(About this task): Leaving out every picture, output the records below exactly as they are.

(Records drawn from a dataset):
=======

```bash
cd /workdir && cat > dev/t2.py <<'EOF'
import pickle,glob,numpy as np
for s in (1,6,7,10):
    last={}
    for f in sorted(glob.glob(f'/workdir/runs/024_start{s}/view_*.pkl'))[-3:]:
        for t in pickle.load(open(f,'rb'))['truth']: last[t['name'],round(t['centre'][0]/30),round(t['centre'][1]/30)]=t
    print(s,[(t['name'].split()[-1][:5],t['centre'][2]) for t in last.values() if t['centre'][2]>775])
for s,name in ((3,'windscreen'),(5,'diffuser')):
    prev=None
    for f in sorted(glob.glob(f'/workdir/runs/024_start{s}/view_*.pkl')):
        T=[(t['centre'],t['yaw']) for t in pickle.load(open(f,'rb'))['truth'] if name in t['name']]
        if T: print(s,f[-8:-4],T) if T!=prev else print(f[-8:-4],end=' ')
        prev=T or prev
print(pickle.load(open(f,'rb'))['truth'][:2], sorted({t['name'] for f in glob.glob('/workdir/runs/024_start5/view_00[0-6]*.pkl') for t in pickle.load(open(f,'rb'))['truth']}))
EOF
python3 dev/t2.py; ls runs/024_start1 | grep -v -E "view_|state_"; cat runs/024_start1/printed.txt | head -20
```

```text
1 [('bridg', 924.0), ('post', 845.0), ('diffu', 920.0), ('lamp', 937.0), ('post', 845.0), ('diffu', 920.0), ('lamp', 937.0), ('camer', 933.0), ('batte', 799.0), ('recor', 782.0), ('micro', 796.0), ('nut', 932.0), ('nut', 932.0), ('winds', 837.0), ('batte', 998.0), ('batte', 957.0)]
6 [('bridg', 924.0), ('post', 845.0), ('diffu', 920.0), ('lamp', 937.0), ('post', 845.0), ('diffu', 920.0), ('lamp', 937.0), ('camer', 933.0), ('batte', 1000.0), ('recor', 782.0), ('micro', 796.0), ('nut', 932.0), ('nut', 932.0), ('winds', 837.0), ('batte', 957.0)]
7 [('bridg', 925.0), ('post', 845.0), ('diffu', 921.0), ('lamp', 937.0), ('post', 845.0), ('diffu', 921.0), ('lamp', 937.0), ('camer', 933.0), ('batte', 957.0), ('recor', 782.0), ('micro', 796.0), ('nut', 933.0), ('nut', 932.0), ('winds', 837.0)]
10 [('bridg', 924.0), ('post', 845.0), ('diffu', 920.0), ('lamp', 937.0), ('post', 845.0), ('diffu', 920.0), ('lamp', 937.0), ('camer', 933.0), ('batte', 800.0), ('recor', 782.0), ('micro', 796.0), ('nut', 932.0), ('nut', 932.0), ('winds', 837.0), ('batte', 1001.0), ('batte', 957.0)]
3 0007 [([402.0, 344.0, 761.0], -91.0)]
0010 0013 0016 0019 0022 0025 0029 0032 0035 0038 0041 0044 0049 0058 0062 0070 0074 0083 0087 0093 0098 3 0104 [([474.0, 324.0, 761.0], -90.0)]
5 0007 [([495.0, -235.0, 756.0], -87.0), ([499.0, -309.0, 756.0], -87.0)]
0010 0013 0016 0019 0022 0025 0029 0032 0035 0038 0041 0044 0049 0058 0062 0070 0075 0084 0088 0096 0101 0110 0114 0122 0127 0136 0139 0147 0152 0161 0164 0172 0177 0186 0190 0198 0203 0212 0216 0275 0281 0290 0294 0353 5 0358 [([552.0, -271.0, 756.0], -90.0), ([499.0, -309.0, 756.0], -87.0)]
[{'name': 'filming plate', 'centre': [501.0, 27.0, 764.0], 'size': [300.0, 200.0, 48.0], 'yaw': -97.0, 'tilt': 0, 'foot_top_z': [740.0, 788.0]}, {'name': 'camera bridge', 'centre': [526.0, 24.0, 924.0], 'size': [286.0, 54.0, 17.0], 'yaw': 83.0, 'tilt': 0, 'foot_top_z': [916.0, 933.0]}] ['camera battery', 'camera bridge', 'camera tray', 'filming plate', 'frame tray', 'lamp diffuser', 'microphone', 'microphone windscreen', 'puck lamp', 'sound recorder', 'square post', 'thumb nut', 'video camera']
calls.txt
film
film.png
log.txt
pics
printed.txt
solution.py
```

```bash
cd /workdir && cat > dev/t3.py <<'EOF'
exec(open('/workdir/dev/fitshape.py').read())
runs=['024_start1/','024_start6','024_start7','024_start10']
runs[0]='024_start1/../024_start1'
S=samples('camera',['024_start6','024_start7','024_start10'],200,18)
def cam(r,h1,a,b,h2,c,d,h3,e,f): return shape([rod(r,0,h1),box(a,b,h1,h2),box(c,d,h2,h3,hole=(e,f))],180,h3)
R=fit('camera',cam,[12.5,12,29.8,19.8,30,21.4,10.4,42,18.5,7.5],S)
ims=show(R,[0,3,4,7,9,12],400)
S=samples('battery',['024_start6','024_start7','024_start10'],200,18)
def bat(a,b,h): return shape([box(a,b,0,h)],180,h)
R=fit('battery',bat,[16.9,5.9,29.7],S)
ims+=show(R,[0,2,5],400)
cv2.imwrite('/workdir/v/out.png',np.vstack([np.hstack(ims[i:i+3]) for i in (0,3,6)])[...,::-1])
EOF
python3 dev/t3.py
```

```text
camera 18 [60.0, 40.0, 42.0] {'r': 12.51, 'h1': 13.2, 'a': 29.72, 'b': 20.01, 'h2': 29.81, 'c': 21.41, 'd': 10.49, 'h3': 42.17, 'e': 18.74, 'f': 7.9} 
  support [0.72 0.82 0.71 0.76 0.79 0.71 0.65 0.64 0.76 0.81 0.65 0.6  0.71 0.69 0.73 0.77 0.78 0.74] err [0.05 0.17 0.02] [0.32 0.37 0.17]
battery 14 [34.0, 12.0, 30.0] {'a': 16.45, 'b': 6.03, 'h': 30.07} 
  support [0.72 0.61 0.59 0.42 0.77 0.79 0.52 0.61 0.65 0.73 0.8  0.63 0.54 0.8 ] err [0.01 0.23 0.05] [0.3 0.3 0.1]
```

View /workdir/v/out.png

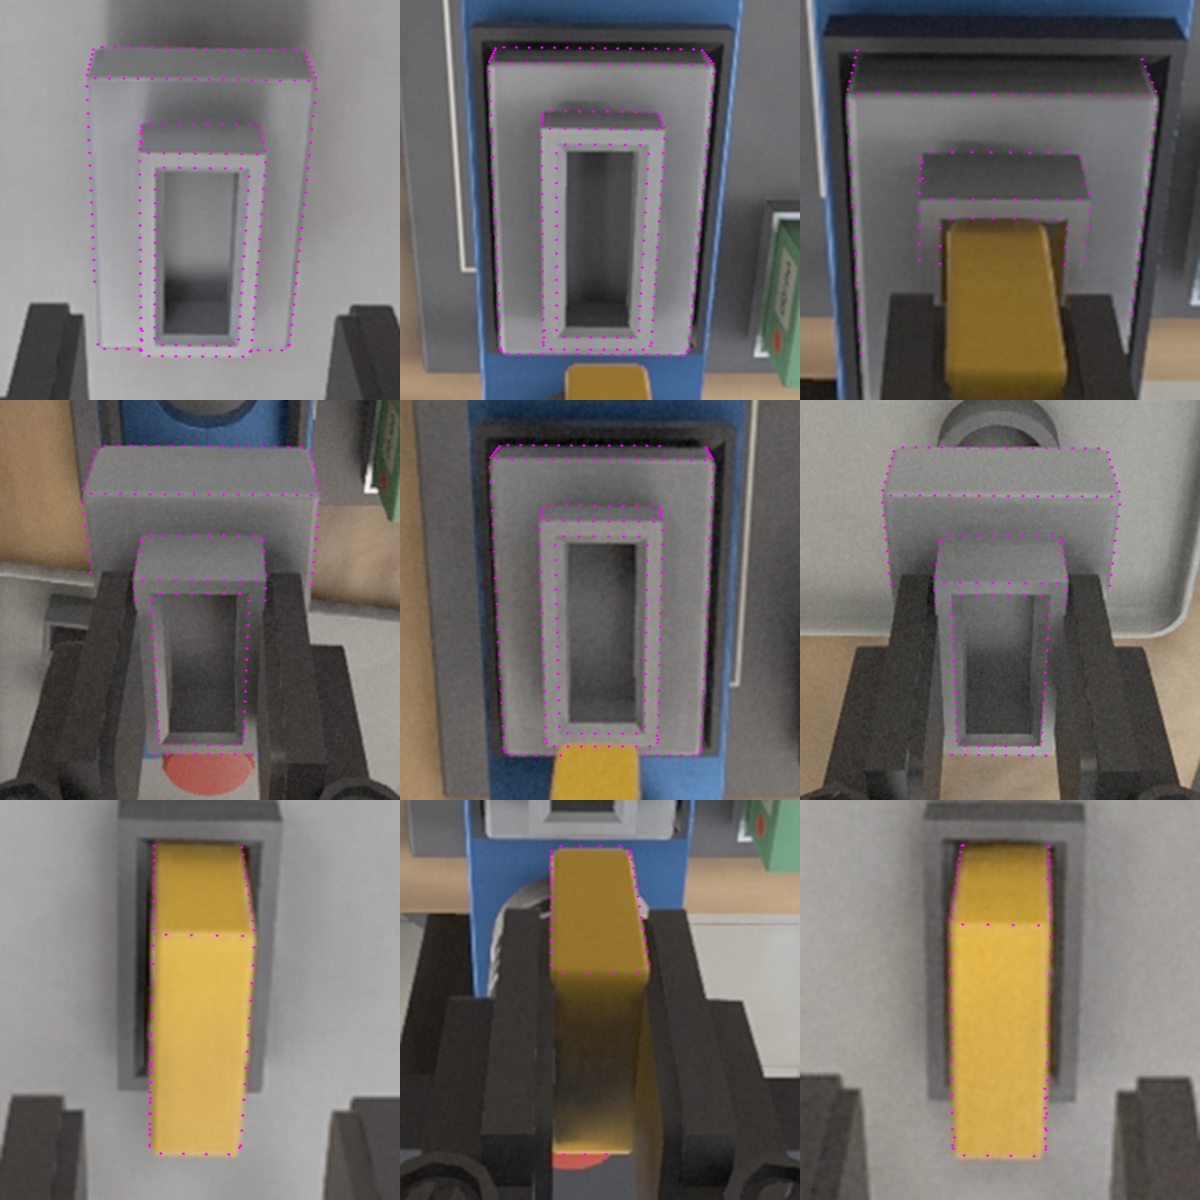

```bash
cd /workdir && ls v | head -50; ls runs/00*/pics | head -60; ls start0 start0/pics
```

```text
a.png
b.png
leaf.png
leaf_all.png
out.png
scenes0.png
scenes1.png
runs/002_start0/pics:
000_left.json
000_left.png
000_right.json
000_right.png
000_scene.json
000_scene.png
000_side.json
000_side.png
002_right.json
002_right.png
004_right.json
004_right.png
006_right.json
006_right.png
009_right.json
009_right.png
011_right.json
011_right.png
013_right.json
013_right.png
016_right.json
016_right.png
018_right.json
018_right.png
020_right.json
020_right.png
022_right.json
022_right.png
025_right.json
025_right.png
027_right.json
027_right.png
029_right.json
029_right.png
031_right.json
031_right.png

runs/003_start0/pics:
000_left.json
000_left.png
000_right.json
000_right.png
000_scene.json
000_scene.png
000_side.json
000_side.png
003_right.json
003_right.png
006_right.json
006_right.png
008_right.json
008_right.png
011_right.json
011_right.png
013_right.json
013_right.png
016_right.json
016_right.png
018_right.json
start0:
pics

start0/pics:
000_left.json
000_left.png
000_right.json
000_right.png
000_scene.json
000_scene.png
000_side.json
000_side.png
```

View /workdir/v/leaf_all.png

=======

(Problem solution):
```bash
cd /workdir && cat > dev/t2.py <<'EOF'
import pickle,glob,numpy as np
for s in (1,6,7,10):
    last={}
    for f in sorted(glob.glob(f'/workdir/runs/024_start{s}/view_*.pkl'))[-3:]:
        for t in pickle.load(open(f,'rb'))['truth']: last[t['name'],round(t['centre'][0]/30),round(t['centre'][1]/30)]=t
    print(s,[(t['name'].split()[-1][:5],t['centre'][2]) for t in last.values() if t['centre'][2]>775])
for s,name in ((3,'windscreen'),(5,'diffuser')):
    prev=None
    for f in sorted(glob.glob(f'/workdir/runs/024_start{s}/view_*.pkl')):
        T=[(t['centre'],t['yaw']) for t in pickle.load(open(f,'rb'))['truth'] if name in t['name']]
        if T: print(s,f[-8:-4],T) if T!=prev else print(f[-8:-4],end=' ')
        prev=T or prev
print(pickle.load(open(f,'rb'))['truth'][:2], sorted({t['name'] for f in glob.glob('/workdir/runs/024_start5/view_00[0-6]*.pkl') for t in pickle.load(open(f,'rb'))['truth']}))
EOF
python3 dev/t2.py; ls runs/024_start1 | grep -v -E "view_|state_"; cat runs/024_start1/printed.txt | head -20
```

```text
1 [('bridg', 924.0), ('post', 845.0), ('diffu', 920.0), ('lamp', 937.0), ('post', 845.0), ('diffu', 920.0), ('lamp', 937.0), ('camer', 933.0), ('batte', 799.0), ('recor', 782.0), ('micro', 796.0), ('nut', 932.0), ('nut', 932.0), ('winds', 837.0), ('batte', 998.0), ('batte', 957.0)]
6 [('bridg', 924.0), ('post', 845.0), ('diffu', 920.0), ('lamp', 937.0), ('post', 845.0), ('diffu', 920.0), ('lamp', 937.0), ('camer', 933.0), ('batte', 1000.0), ('recor', 782.0), ('micro', 796.0), ('nut', 932.0), ('nut', 932.0), ('winds', 837.0), ('batte', 957.0)]
7 [('bridg', 925.0), ('post', 845.0), ('diffu', 921.0), ('lamp', 937.0), ('post', 845.0), ('diffu', 921.0), ('lamp', 937.0), ('camer', 933.0), ('batte', 957.0), ('recor', 782.0), ('micro', 796.0), ('nut', 933.0), ('nut', 932.0), ('winds', 837.0)]
10 [('bridg', 924.0), ('post', 845.0), ('diffu', 920.0), ('lamp', 937.0), ('post', 845.0), ('diffu', 920.0), ('lamp', 937.0), ('camer', 933.0), ('batte', 800.0), ('recor', 782.0), ('micro', 796.0), ('nut', 932.0), ('nut', 932.0), ('winds', 837.0), ('batte', 1001.0), ('batte', 957.0)]
3 0007 [([402.0, 344.0, 761.0], -91.0)]
0010 0013 0016 0019 0022 0025 0029 0032 0035 0038 0041 0044 0049 0058 0062 0070 0074 0083 0087 0093 0098 3 0104 [([474.0, 324.0, 761.0], -90.0)]
5 0007 [([495.0, -235.0, 756.0], -87.0), ([499.0, -309.0, 756.0], -87.0)]
0010 0013 0016 0019 0022 0025 0029 0032 0035 0038 0041 0044 0049 0058 0062 0070 0075 0084 0088 0096 0101 0110 0114 0122 0127 0136 0139 0147 0152 0161 0164 0172 0177 0186 0190 0198 0203 0212 0216 0275 0281 0290 0294 0353 5 0358 [([552.0, -271.0, 756.0], -90.0), ([499.0, -309.0, 756.0], -87.0)]
[{'name': 'filming plate', 'centre': [501.0, 27.0, 764.0], 'size': [300.0, 200.0, 48.0], 'yaw': -97.0, 'tilt': 0, 'foot_top_z': [740.0, 788.0]}, {'name': 'camera bridge', 'centre': [526.0, 24.0, 924.0], 'size': [286.0, 54.0, 17.0], 'yaw': 83.0, 'tilt': 0, 'foot_top_z': [916.0, 933.0]}] ['camera battery', 'camera bridge', 'camera tray', 'filming plate', 'frame tray', 'lamp diffuser', 'microphone', 'microphone windscreen', 'puck lamp', 'sound recorder', 'square post', 'thumb nut', 'video camera']
calls.txt
film
film.png
log.txt
pics
printed.txt
solution.py
```

```bash
cd /workdir && cat > dev/t3.py <<'EOF'
exec(open('/workdir/dev/fitshape.py').read())
runs=['024_start1/','024_start6','024_start7','024_start10']
runs[0]='024_start1/../024_start1'
S=samples('camera',['024_start6','024_start7','024_start10'],200,18)
def cam(r,h1,a,b,h2,c,d,h3,e,f): return shape([rod(r,0,h1),box(a,b,h1,h2),box(c,d,h2,h3,hole=(e,f))],180,h3)
R=fit('camera',cam,[12.5,12,29.8,19.8,30,21.4,10.4,42,18.5,7.5],S)
ims=show(R,[0,3,4,7,9,12],400)
S=samples('battery',['024_start6','024_start7','024_start10'],200,18)
def bat(a,b,h): return shape([box(a,b,0,h)],180,h)
R=fit('battery',bat,[16.9,5.9,29.7],S)
ims+=show(R,[0,2,5],400)
cv2.imwrite('/workdir/v/out.png',np.vstack([np.hstack(ims[i:i+3]) for i in (0,3,6)])[...,::-1])
EOF
python3 dev/t3.py
```

```text
camera 18 [60.0, 40.0, 42.0] {'r': 12.51, 'h1': 13.2, 'a': 29.72, 'b': 20.01, 'h2': 29.81, 'c': 21.41, 'd': 10.49, 'h3': 42.17, 'e': 18.74, 'f': 7.9} 
  support [0.72 0.82 0.71 0.76 0.79 0.71 0.65 0.64 0.76 0.81 0.65 0.6  0.71 0.69 0.73 0.77 0.78 0.74] err [0.05 0.17 0.02] [0.32 0.37 0.17]
battery 14 [34.0, 12.0, 30.0] {'a': 16.45, 'b': 6.03, 'h': 30.07} 
  support [0.72 0.61 0.59 0.42 0.77 0.79 0.52 0.61 0.65 0.73 0.8  0.63 0.54 0.8 ] err [0.01 0.23 0.05] [0.3 0.3 0.1]
```

View /workdir/v/out.png


```bash
cd /workdir && ls v | head -50; ls runs/00*/pics | head -60; ls start0 start0/pics
```

```text
a.png
b.png
leaf.png
leaf_all.png
out.png
scenes0.png
scenes1.png
runs/002_start0/pics:
000_left.json
000_left.png
000_right.json
000_right.png
000_scene.json
000_scene.png
000_side.json
000_side.png
002_right.json
002_right.png
004_right.json
004_right.png
006_right.json
006_right.png
009_right.json
009_right.png
011_right.json
011_right.png
013_right.json
013_right.png
016_right.json
016_right.png
018_right.json
018_right.png
020_right.json
020_right.png
022_right.json
022_right.png
025_right.json
025_right.png
027_right.json
027_right.png
029_right.json
029_right.png
031_right.json
031_right.png

runs/003_start0/pics:
000_left.json
000_left.png
000_right.json
000_right.png
000_scene.json
000_scene.png
000_side.json
000_side.png
003_right.json
003_right.png
006_right.json
006_right.png
008_right.json
008_right.png
011_right.json
011_right.png
013_right.json
013_right.png
016_right.json
016_right.png
018_right.json
start0:
pics

start0/pics:
000_left.json
000_left.png
000_right.json
000_right.png
000_scene.json
000_scene.png
000_side.json
000_side.png
```

View /workdir/v/leaf_all.png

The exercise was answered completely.